The Council of Ministers will meet on Sunday afternoon at 17.30. The Government, in fact, according to Thomson Financial learns, has decided to introduce a bill to complete the mechanism of bank resolution. Directly concerned are four banks in receivership, Banca Marche, Carife, Popolare Etruria and CariChieti, for which it seems difficult the rescue attempt by the Interbank Deposit Protection Fund for the opposition of the European Commission. The intervention by decree draws an alternative route to the new European mechanism of the bail-in, which also will take effect from 1 January next and which provides in case of banking crises involving shareholders, bondholders, and eventually, if necessary, account holders of the bank accounts with greater than 100 thousand euro.

The four banks were placed in receivership after they had eroded the capital requirements required by the authorities. The government and the Bank of Italy have tried to get the go ahead from the European Commission for the creation of a bad bank in which vehicular impaired loans but from Brussels came a “no.” Non-performing loans of the Italian banking system reached a record of 200 billion euro in September.

Until the latest developments with the CDM Sunday, the decisive date was to be that of 26 November. Day the Interbank Fund convened in Rome the shareholders’ meeting to examine the file of the rescue of the four banks. But the opposition in Brussels this solution has led the government to change course. It then advanced the idea of ​​take the path of resolution for Banca Marche, Carife, Popolare Etruria and CariChieti, the four banks at the center of the rescue plan in the works for months.

On the other hand last Tuesday, that is, since it came into force Legislative Decree transposing the European directive on bank bailouts, it has formally been set up at the Bank of Italy Authority of crisis resolution: according to reports learns, is that it could touch the implementation of the bailout of the four banks. Making use of instruments mentioned in the decree: besides the bail-in, frozen until 1 January 2016, there is the possibility of creating a bridge institution which confer good assets, and a bad bank as “download” impaired loans .

From the conversations between the Bank of Italy, MEF and Abi would emerge the idea to build eight new company: four good bank and bad bank as many, two for each of the banks in crisis. With what money? The legislation speaks primarily of market resources, and here the banks, as has confirmed the day before the president Abi Antonio Patuelli are ready to do their part; then there could be the conversion of a portion of subordinated bonds. Finally, the Directive provides Brrd state intervention: the Italian legislation has not included this part, but enough a law specifically to do so. Just the bill that could be passed by the Council of Ministers on Sunday.

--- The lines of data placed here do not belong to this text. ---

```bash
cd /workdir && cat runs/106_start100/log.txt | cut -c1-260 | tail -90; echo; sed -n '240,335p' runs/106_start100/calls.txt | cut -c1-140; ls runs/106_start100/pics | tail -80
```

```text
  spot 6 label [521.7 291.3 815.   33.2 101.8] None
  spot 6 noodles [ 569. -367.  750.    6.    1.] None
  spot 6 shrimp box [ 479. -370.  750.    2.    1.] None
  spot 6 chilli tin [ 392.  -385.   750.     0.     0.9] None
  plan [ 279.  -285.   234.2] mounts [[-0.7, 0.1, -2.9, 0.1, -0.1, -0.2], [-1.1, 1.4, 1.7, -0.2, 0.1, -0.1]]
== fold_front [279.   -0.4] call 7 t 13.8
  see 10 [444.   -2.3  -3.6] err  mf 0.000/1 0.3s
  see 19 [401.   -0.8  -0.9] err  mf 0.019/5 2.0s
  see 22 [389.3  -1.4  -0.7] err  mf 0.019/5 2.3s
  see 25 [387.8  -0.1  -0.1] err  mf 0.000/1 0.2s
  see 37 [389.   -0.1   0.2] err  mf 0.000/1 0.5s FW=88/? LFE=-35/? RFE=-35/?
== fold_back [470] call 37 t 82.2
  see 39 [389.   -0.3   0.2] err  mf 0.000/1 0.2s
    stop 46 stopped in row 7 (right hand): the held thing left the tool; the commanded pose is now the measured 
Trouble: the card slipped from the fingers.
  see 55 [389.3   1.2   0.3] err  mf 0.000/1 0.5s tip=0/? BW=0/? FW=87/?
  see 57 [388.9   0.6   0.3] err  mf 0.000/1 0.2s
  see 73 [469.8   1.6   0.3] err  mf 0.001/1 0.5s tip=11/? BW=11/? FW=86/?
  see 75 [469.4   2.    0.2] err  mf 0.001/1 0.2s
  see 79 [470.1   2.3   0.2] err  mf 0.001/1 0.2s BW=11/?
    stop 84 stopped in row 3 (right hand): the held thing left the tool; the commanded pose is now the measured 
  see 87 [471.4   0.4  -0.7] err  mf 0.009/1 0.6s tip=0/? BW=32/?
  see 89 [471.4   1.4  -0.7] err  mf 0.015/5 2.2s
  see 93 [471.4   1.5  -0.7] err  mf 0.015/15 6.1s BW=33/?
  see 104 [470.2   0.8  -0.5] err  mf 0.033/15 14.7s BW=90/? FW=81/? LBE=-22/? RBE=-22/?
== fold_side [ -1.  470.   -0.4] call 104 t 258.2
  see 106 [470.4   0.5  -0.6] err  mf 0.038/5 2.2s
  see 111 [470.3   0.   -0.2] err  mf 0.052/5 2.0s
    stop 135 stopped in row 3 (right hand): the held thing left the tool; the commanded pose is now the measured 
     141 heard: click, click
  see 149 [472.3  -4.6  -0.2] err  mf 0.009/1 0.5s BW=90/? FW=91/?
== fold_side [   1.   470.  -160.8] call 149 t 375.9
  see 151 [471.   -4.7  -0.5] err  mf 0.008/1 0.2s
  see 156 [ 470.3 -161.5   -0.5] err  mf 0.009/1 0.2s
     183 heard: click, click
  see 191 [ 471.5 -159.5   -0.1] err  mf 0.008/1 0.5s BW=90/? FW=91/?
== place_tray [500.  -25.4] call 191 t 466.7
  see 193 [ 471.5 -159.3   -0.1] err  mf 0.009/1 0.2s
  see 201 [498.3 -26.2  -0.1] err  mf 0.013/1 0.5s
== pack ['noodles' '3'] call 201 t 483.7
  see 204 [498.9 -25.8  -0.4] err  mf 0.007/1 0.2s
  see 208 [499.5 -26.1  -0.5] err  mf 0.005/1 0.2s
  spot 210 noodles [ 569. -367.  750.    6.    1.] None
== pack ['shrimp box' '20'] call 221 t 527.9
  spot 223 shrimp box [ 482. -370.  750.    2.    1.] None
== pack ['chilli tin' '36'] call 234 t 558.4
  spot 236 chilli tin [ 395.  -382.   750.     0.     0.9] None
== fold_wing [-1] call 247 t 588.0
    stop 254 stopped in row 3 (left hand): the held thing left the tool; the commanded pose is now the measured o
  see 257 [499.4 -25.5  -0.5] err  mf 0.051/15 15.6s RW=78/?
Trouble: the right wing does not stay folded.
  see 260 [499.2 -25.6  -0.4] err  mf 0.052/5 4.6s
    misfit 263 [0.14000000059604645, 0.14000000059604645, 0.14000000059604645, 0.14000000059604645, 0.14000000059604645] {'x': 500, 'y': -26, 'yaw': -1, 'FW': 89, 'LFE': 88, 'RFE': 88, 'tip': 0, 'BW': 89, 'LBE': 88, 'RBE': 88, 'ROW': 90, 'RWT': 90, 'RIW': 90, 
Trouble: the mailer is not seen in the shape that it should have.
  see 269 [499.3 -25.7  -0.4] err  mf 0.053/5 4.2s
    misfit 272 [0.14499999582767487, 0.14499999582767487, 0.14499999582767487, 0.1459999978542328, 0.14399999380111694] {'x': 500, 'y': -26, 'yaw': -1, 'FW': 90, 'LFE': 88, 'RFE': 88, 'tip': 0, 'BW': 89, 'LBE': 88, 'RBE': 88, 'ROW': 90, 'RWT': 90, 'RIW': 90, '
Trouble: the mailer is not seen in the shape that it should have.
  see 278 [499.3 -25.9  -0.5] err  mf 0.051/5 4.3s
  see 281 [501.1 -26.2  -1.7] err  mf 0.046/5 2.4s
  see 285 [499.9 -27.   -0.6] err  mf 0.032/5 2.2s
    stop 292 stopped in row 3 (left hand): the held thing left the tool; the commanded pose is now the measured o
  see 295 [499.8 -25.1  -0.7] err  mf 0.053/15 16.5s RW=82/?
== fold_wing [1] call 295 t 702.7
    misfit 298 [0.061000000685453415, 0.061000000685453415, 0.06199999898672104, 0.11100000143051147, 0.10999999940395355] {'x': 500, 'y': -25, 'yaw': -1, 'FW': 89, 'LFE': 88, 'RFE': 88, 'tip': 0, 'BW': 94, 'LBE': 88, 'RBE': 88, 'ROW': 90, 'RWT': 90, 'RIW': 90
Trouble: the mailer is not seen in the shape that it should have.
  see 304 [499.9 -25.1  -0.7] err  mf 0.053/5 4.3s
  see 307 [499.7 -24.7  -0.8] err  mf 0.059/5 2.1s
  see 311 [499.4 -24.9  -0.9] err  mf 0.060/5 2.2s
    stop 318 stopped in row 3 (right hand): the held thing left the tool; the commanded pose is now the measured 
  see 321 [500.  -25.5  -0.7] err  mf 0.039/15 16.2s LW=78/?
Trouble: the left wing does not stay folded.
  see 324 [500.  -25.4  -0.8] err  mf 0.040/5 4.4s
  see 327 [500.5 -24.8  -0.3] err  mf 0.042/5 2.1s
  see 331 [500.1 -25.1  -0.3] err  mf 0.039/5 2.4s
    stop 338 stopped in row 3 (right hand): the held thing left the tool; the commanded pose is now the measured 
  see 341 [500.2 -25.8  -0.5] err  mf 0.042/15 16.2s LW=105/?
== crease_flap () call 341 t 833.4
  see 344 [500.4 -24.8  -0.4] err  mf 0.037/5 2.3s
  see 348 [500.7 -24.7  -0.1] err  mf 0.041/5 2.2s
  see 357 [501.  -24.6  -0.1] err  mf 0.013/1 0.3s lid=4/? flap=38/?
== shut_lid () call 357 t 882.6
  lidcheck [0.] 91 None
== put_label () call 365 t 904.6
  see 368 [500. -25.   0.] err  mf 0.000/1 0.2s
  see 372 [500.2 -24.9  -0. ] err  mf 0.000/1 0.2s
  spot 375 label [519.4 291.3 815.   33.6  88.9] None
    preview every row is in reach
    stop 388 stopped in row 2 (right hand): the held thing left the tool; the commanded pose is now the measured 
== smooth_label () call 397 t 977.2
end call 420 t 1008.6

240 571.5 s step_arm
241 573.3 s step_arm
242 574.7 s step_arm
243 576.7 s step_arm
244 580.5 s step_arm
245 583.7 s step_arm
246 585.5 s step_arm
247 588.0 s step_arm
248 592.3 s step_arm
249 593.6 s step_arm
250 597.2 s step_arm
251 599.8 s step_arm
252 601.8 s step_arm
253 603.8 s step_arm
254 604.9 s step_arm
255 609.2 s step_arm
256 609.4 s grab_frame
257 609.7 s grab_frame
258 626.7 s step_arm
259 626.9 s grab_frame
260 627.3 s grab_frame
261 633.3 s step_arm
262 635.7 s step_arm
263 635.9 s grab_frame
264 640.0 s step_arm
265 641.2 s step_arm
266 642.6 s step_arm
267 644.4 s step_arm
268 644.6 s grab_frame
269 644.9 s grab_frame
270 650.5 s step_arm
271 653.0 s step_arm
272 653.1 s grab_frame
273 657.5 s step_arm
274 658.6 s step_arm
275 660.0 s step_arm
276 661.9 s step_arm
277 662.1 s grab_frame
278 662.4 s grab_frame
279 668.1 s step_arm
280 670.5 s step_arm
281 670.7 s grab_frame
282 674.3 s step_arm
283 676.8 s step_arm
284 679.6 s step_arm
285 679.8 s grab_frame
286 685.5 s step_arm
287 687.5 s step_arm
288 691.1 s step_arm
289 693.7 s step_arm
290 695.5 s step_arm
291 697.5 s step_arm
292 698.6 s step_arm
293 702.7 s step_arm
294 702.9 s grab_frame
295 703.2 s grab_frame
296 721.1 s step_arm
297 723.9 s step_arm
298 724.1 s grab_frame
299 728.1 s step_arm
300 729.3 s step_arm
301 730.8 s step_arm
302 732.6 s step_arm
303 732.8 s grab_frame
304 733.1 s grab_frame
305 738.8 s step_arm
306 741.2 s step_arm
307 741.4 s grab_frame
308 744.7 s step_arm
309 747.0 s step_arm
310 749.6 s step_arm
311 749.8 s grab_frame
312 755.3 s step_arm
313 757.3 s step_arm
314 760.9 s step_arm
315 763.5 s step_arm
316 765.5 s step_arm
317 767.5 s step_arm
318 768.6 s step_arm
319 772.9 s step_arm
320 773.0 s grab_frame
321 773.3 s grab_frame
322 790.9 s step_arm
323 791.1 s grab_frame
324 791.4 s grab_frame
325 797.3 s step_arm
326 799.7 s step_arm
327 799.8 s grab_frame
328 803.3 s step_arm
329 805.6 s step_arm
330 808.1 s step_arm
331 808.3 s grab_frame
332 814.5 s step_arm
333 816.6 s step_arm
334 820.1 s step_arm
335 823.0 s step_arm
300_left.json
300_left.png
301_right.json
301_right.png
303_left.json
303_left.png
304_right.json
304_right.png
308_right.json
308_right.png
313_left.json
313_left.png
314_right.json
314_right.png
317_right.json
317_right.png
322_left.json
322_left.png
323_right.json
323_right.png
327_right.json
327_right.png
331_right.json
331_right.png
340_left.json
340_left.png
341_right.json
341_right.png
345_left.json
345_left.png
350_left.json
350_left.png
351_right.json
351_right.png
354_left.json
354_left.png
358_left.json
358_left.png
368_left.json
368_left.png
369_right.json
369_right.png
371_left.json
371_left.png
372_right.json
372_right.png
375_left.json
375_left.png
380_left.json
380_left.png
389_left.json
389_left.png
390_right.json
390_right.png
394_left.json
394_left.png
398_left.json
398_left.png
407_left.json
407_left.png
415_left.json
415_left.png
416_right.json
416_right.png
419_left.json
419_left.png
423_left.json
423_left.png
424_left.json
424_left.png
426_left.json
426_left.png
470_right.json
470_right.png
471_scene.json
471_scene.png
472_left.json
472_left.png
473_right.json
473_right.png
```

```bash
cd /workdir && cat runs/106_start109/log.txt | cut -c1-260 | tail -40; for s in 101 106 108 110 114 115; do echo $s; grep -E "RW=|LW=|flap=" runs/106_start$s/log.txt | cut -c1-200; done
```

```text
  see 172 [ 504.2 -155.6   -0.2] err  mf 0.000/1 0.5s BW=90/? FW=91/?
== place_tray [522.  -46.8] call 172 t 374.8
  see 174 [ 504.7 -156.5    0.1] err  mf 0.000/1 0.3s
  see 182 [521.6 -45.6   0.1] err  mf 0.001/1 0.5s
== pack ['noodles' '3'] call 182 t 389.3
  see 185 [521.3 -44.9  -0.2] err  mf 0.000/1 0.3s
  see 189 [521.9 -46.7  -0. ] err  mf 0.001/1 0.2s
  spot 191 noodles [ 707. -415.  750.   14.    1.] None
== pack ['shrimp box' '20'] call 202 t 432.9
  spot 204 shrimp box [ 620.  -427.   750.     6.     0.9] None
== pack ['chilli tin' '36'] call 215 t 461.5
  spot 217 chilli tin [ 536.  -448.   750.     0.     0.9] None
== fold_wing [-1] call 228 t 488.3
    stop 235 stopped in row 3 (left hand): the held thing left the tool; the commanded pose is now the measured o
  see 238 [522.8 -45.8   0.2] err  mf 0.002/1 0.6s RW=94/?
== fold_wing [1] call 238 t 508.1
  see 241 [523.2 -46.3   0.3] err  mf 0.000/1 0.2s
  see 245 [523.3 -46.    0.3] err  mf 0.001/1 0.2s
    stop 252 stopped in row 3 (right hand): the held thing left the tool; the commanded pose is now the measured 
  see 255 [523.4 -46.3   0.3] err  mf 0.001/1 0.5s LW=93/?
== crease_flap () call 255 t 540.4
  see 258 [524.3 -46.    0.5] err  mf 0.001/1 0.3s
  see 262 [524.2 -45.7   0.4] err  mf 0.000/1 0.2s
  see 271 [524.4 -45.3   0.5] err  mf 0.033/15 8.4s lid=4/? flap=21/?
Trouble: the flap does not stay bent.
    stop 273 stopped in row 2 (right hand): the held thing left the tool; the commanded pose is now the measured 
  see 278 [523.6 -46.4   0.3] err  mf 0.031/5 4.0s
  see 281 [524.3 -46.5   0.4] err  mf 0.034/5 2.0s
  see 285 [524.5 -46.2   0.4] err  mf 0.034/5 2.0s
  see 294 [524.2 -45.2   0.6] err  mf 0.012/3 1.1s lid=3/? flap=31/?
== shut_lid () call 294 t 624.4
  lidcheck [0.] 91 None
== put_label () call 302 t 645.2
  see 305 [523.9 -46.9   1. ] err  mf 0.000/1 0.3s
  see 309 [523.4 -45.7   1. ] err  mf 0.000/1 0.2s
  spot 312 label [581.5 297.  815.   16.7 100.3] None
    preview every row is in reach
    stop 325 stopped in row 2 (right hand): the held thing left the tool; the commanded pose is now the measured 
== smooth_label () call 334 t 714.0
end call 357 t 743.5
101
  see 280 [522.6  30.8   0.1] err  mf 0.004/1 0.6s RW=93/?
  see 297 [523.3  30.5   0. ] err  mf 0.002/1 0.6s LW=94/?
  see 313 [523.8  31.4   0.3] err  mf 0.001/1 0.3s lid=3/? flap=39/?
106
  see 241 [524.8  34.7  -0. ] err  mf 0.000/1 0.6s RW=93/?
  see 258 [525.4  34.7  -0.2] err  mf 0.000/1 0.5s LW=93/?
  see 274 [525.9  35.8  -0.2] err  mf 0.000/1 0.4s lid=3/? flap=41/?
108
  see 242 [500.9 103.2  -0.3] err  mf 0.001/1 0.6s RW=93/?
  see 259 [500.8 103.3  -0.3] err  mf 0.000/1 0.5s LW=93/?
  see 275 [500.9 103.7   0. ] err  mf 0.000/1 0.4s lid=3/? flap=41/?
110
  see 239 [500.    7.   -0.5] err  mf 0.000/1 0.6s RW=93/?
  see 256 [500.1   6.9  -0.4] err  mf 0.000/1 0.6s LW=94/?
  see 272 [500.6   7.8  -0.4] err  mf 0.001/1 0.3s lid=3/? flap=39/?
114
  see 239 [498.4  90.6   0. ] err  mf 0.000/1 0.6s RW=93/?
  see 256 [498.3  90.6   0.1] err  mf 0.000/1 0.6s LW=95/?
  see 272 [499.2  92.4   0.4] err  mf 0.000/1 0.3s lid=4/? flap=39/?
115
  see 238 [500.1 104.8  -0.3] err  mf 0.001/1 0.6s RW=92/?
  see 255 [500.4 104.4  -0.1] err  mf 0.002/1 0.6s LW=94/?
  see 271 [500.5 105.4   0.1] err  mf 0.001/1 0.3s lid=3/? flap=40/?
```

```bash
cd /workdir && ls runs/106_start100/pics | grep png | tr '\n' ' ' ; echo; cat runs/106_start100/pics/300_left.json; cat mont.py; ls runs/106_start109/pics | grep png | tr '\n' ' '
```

The resolution plan would be built on a model similar to that adopted twenty years ago by the Bank of Naples: a healthy part brought into a good bank to recapitalize and then sell it on the market and a bad bank for liquidate assets in a reasonable time in suffering. The decree that the Government will launch the weekend, according to sources familiar with the dossier, aims to speed up the procedures to set up four good bank and bad bank as many. The first would be managed by the resolution established within the Bank of Italy. The pattern of intervention should continue to involve the Interbank Deposit Protection Fund (Fidt) that next Thursday will amend the statute and will create a new section open to voluntary contributions of the banks. The resources required for the four institutions are more than 2 billion. In part could come from the new Fund for a resolution; all Italian banks by the end of December should pour a contribution calculated for this year at about 500 million. According to a hypothesis that circulating, it could be asked banks to anticipate the effort also provided funds for the coming years. To contribute to the rescue, according to the new rules of the resolution mechanism, already this year involved the banks’ shareholders and subordinated creditors. The latter would not see repaid at maturity loan signatures that would be converted into shares of the good bank recapitalized.